Fundamentals of Reinforcement Learning: Navigating Cliffworld with SARSA and Q-learning.
Welcome to GradientCrescent’s special series on reinforcement learning. This series will serve to introduce some of the fundamental concepts in reinforcement learning using digestible examples, primarily obtained from the” Reinforcement Learning” text by Sutton et. al, and the University of Alberta’s “Fundamentals of Reinforcement Learning” course. Note that code in this series will be kept to a minimum- readers interested in implementations are directed to the official course, or our Github.
Introduction
Over the course of our articles covering the fundamentals of reinforcement learning at GradientCrescent, we’ve studied both model-based and sample-based approaches to reinforcement learning.
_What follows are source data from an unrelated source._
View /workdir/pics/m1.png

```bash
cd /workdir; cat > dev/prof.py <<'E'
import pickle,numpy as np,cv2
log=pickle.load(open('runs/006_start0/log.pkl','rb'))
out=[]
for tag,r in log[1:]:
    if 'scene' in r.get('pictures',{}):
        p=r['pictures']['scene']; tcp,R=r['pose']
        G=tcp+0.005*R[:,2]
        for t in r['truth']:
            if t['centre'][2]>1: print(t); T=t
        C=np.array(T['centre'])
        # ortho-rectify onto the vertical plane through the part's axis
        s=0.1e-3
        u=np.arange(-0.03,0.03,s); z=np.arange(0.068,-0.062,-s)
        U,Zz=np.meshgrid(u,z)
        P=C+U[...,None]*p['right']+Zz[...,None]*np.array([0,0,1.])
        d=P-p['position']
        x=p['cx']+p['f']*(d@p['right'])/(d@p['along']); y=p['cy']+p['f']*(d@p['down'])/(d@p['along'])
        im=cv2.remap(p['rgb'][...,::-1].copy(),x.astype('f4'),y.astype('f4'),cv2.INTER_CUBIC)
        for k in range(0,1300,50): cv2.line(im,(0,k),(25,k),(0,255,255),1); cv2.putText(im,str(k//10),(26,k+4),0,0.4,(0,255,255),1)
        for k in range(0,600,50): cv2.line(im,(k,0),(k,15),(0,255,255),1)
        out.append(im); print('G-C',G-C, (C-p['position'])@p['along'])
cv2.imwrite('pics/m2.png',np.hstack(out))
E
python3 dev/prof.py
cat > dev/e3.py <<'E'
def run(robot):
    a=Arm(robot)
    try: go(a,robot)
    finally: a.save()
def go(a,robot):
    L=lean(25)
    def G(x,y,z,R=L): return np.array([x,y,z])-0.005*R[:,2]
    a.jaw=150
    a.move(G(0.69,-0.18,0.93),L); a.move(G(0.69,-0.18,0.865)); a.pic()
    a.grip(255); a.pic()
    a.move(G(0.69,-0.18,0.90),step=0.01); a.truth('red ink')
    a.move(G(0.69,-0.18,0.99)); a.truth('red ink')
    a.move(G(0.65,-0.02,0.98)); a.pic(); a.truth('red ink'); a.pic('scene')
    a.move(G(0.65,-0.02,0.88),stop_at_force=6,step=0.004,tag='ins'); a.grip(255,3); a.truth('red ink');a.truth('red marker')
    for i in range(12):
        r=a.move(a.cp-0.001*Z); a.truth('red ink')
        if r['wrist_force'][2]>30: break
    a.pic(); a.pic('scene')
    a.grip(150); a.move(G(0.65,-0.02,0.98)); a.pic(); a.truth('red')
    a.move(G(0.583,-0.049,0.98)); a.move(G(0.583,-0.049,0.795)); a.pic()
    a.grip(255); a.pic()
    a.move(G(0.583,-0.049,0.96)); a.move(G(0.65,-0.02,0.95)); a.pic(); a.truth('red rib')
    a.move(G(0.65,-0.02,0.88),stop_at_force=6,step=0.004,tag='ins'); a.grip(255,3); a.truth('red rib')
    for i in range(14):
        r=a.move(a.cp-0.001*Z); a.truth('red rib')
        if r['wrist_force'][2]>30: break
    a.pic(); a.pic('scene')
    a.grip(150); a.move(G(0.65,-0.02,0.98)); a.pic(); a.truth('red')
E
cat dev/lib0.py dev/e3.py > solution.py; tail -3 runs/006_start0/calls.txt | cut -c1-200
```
Briefly, the former class is characterized by requiring knowledge of the complete probability distributions of all possible state transitions, and can be exemplified by Markovian Decision Processes. In contrast, sample-based learning methods allow for the determination of state values simply through repeated observations, without the need for transition dynamics. Within this domain, we’ve covered both Monte Carlo and Temporal Difference learning. Briefly, the two can be separated by the frequency of state-value updates: while a Monte Carlo approach requires that an episode be finished for a round of updates to take place, Temporal Difference approaches update intra-episode incrementally, using old estimations of state-values together with discounted rewards to generate new updates.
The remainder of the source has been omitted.